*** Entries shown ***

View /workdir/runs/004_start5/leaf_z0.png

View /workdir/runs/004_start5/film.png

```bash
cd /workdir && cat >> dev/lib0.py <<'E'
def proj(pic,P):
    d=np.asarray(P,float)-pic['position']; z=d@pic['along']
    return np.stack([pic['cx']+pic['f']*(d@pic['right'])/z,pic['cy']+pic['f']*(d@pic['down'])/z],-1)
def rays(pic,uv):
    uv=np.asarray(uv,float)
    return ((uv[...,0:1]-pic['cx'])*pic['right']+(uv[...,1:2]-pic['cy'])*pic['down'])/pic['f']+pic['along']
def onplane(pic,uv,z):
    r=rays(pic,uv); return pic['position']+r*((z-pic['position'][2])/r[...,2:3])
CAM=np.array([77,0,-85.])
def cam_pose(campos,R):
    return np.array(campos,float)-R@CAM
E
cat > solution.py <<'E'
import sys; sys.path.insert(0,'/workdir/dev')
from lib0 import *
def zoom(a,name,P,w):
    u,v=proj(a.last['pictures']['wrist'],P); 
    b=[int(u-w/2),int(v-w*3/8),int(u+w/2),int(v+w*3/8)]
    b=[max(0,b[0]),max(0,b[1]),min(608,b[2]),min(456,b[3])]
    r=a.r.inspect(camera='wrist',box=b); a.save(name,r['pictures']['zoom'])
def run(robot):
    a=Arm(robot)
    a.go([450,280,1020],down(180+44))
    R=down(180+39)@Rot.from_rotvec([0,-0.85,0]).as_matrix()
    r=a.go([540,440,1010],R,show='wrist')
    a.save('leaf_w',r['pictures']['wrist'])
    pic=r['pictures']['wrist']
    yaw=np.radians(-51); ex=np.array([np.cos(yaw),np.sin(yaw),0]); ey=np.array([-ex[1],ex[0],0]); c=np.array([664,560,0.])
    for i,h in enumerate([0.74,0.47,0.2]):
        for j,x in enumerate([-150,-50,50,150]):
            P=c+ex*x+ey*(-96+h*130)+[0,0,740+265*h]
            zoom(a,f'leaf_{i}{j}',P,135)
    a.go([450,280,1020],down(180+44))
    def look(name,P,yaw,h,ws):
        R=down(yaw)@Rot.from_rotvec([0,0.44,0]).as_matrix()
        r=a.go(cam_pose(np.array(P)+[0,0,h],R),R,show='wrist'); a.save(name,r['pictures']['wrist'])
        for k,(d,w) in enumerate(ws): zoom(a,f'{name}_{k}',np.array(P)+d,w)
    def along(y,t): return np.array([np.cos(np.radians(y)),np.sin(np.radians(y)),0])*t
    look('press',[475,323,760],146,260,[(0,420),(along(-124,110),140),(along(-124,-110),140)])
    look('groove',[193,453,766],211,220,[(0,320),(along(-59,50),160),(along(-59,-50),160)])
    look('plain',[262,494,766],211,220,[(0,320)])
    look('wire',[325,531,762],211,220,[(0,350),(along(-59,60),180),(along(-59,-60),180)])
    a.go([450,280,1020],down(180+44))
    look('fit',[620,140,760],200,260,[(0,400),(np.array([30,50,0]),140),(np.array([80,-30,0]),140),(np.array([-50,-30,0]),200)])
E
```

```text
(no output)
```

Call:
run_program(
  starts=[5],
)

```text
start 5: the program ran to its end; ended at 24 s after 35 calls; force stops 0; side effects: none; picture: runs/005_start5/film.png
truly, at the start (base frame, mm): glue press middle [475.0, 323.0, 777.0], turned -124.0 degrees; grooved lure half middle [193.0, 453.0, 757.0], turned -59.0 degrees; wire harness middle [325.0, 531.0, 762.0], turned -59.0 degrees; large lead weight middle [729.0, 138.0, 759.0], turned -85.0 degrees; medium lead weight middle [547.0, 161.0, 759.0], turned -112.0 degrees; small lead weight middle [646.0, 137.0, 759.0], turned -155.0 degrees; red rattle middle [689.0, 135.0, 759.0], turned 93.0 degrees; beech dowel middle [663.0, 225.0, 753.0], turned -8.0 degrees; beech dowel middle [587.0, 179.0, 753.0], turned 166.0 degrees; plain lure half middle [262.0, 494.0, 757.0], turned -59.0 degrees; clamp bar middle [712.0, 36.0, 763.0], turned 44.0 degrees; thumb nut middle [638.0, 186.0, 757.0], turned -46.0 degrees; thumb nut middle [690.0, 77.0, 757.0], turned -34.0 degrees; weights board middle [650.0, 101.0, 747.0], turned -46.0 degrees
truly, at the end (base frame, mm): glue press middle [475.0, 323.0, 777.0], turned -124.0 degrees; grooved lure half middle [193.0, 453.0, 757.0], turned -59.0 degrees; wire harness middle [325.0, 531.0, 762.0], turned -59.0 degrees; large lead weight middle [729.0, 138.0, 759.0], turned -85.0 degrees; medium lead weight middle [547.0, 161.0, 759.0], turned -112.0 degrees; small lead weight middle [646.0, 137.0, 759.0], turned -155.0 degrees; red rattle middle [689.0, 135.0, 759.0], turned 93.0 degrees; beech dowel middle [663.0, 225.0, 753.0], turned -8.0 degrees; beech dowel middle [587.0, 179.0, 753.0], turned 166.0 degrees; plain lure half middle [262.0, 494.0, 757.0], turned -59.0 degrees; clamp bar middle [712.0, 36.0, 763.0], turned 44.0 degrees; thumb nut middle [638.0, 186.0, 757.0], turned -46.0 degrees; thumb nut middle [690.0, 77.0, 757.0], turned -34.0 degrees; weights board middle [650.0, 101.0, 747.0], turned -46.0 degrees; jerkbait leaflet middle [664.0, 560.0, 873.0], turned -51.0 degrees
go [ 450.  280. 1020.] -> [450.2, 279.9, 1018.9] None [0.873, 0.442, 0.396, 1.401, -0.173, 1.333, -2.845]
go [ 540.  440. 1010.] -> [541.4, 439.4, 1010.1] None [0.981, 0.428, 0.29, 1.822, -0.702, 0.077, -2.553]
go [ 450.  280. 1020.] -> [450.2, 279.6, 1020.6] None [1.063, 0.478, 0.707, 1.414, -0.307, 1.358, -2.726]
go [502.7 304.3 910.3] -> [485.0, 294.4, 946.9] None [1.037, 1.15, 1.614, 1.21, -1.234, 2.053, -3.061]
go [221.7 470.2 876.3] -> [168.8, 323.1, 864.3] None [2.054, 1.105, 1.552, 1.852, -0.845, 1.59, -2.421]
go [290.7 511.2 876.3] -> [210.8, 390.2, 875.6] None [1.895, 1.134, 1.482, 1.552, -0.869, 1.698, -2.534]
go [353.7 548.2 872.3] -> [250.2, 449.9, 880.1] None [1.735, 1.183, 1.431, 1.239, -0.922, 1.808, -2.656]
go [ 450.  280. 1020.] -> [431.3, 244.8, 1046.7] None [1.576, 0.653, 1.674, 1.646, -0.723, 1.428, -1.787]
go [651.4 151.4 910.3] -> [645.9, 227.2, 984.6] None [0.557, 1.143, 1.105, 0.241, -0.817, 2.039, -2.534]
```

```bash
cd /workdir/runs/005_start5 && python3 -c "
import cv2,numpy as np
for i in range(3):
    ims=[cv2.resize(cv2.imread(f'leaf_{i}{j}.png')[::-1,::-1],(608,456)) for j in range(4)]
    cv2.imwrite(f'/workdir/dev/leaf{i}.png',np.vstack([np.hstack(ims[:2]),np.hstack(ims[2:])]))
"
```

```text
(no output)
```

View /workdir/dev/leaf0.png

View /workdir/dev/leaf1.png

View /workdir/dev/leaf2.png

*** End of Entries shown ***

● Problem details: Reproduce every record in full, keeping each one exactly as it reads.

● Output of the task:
View /workdir/runs/004_start5/leaf_z0.png

View /workdir/runs/004_start5/film.png

```bash
cd /workdir && cat >> dev/lib0.py <<'E'
def proj(pic,P):
    d=np.asarray(P,float)-pic['position']; z=d@pic['along']
    return np.stack([pic['cx']+pic['f']*(d@pic['right'])/z,pic['cy']+pic['f']*(d@pic['down'])/z],-1)
def rays(pic,uv):
    uv=np.asarray(uv,float)
    return ((uv[...,0:1]-pic['cx'])*pic['right']+(uv[...,1:2]-pic['cy'])*pic['down'])/pic['f']+pic['along']
def onplane(pic,uv,z):
    r=rays(pic,uv); return pic['position']+r*((z-pic['position'][2])/r[...,2:3])
CAM=np.array([77,0,-85.])
def cam_pose(campos,R):
    return np.array(campos,float)-R@CAM
E
cat > solution.py <<'E'
import sys; sys.path.insert(0,'/workdir/dev')
from lib0 import *
def zoom(a,name,P,w):
    u,v=proj(a.last['pictures']['wrist'],P); 
    b=[int(u-w/2),int(v-w*3/8),int(u+w/2),int(v+w*3/8)]
    b=[max(0,b[0]),max(0,b[1]),min(608,b[2]),min(456,b[3])]
    r=a.r.inspect(camera='wrist',box=b); a.save(name,r['pictures']['zoom'])
def run(robot):
    a=Arm(robot)
    a.go([450,280,1020],down(180+44))
    R=down(180+39)@Rot.from_rotvec([0,-0.85,0]).as_matrix()
    r=a.go([540,440,1010],R,show='wrist')
    a.save('leaf_w',r['pictures']['wrist'])
    pic=r['pictures']['wrist']
    yaw=np.radians(-51); ex=np.array([np.cos(yaw),np.sin(yaw),0]); ey=np.array([-ex[1],ex[0],0]); c=np.array([664,560,0.])
    for i,h in enumerate([0.74,0.47,0.2]):
        for j,x in enumerate([-150,-50,50,150]):
            P=c+ex*x+ey*(-96+h*130)+[0,0,740+265*h]
            zoom(a,f'leaf_{i}{j}',P,135)
    a.go([450,280,1020],down(180+44))
    def look(name,P,yaw,h,ws):
        R=down(yaw)@Rot.from_rotvec([0,0.44,0]).as_matrix()
        r=a.go(cam_pose(np.array(P)+[0,0,h],R),R,show='wrist'); a.save(name,r['pictures']['wrist'])
        for k,(d,w) in enumerate(ws): zoom(a,f'{name}_{k}',np.array(P)+d,w)
    def along(y,t): return np.array([np.cos(np.radians(y)),np.sin(np.radians(y)),0])*t
    look('press',[475,323,760],146,260,[(0,420),(along(-124,110),140),(along(-124,-110),140)])
    look('groove',[193,453,766],211,220,[(0,320),(along(-59,50),160),(along(-59,-50),160)])
    look('plain',[262,494,766],211,220,[(0,320)])
    look('wire',[325,531,762],211,220,[(0,350),(along(-59,60),180),(along(-59,-60),180)])
    a.go([450,280,1020],down(180+44))
    look('fit',[620,140,760],200,260,[(0,400),(np.array([30,50,0]),140),(np.array([80,-30,0]),140),(np.array([-50,-30,0]),200)])
E
```

```text
(no output)
```

Call:
run_program(
  starts=[5],
)

```text
start 5: the program ran to its end; ended at 24 s after 35 calls; force stops 0; side effects: none; picture: runs/005_start5/film.png
truly, at the start (base frame, mm): glue press middle [475.0, 323.0, 777.0], turned -124.0 degrees; grooved lure half middle [193.0, 453.0, 757.0], turned -59.0 degrees; wire harness middle [325.0, 531.0, 762.0], turned -59.0 degrees; large lead weight middle [729.0, 138.0, 759.0], turned -85.0 degrees; medium lead weight middle [547.0, 161.0, 759.0], turned -112.0 degrees; small lead weight middle [646.0, 137.0, 759.0], turned -155.0 degrees; red rattle middle [689.0, 135.0, 759.0], turned 93.0 degrees; beech dowel middle [663.0, 225.0, 753.0], turned -8.0 degrees; beech dowel middle [587.0, 179.0, 753.0], turned 166.0 degrees; plain lure half middle [262.0, 494.0, 757.0], turned -59.0 degrees; clamp bar middle [712.0, 36.0, 763.0], turned 44.0 degrees; thumb nut middle [638.0, 186.0, 757.0], turned -46.0 degrees; thumb nut middle [690.0, 77.0, 757.0], turned -34.0 degrees; weights board middle [650.0, 101.0, 747.0], turned -46.0 degrees
truly, at the end (base frame, mm): glue press middle [475.0, 323.0, 777.0], turned -124.0 degrees; grooved lure half middle [193.0, 453.0, 757.0], turned -59.0 degrees; wire harness middle [325.0, 531.0, 762.0], turned -59.0 degrees; large lead weight middle [729.0, 138.0, 759.0], turned -85.0 degrees; medium lead weight middle [547.0, 161.0, 759.0], turned -112.0 degrees; small lead weight middle [646.0, 137.0, 759.0], turned -155.0 degrees; red rattle middle [689.0, 135.0, 759.0], turned 93.0 degrees; beech dowel middle [663.0, 225.0, 753.0], turned -8.0 degrees; beech dowel middle [587.0, 179.0, 753.0], turned 166.0 degrees; plain lure half middle [262.0, 494.0, 757.0], turned -59.0 degrees; clamp bar middle [712.0, 36.0, 763.0], turned 44.0 degrees; thumb nut middle [638.0, 186.0, 757.0], turned -46.0 degrees; thumb nut middle [690.0, 77.0, 757.0], turned -34.0 degrees; weights board middle [650.0, 101.0, 747.0], turned -46.0 degrees; jerkbait leaflet middle [664.0, 560.0, 873.0], turned -51.0 degrees
go [ 450.  280. 1020.] -> [450.2, 279.9, 1018.9] None [0.873, 0.442, 0.396, 1.401, -0.173, 1.333, -2.845]
go [ 540.  440. 1010.] -> [541.4, 439.4, 1010.1] None [0.981, 0.428, 0.29, 1.822, -0.702, 0.077, -2.553]
go [ 450.  280. 1020.] -> [450.2, 279.6, 1020.6] None [1.063, 0.478, 0.707, 1.414, -0.307, 1.358, -2.726]
go [502.7 304.3 910.3] -> [485.0, 294.4, 946.9] None [1.037, 1.15, 1.614, 1.21, -1.234, 2.053, -3.061]
go [221.7 470.2 876.3] -> [168.8, 323.1, 864.3] None [2.054, 1.105, 1.552, 1.852, -0.845, 1.59, -2.421]
go [290.7 511.2 876.3] -> [210.8, 390.2, 875.6] None [1.895, 1.134, 1.482, 1.552, -0.869, 1.698, -2.534]
go [353.7 548.2 872.3] -> [250.2, 449.9, 880.1] None [1.735, 1.183, 1.431, 1.239, -0.922, 1.808, -2.656]
go [ 450.  280. 1020.] -> [431.3, 244.8, 1046.7] None [1.576, 0.653, 1.674, 1.646, -0.723, 1.428, -1.787]
go [651.4 151.4 910.3] -> [645.9, 227.2, 984.6] None [0.557, 1.143, 1.105, 0.241, -0.817, 2.039, -2.534]
```

```bash
cd /workdir/runs/005_start5 && python3 -c "
import cv2,numpy as np
for i in range(3):
    ims=[cv2.resize(cv2.imread(f'leaf_{i}{j}.png')[::-1,::-1],(608,456)) for j in range(4)]
    cv2.imwrite(f'/workdir/dev/leaf{i}.png',np.vstack([np.hstack(ims[:2]),np.hstack(ims[2:])]))
"
```

```text
(no output)
```

View /workdir/dev/leaf0.png

View /workdir/dev/leaf1.png

View /workdir/dev/leaf2.png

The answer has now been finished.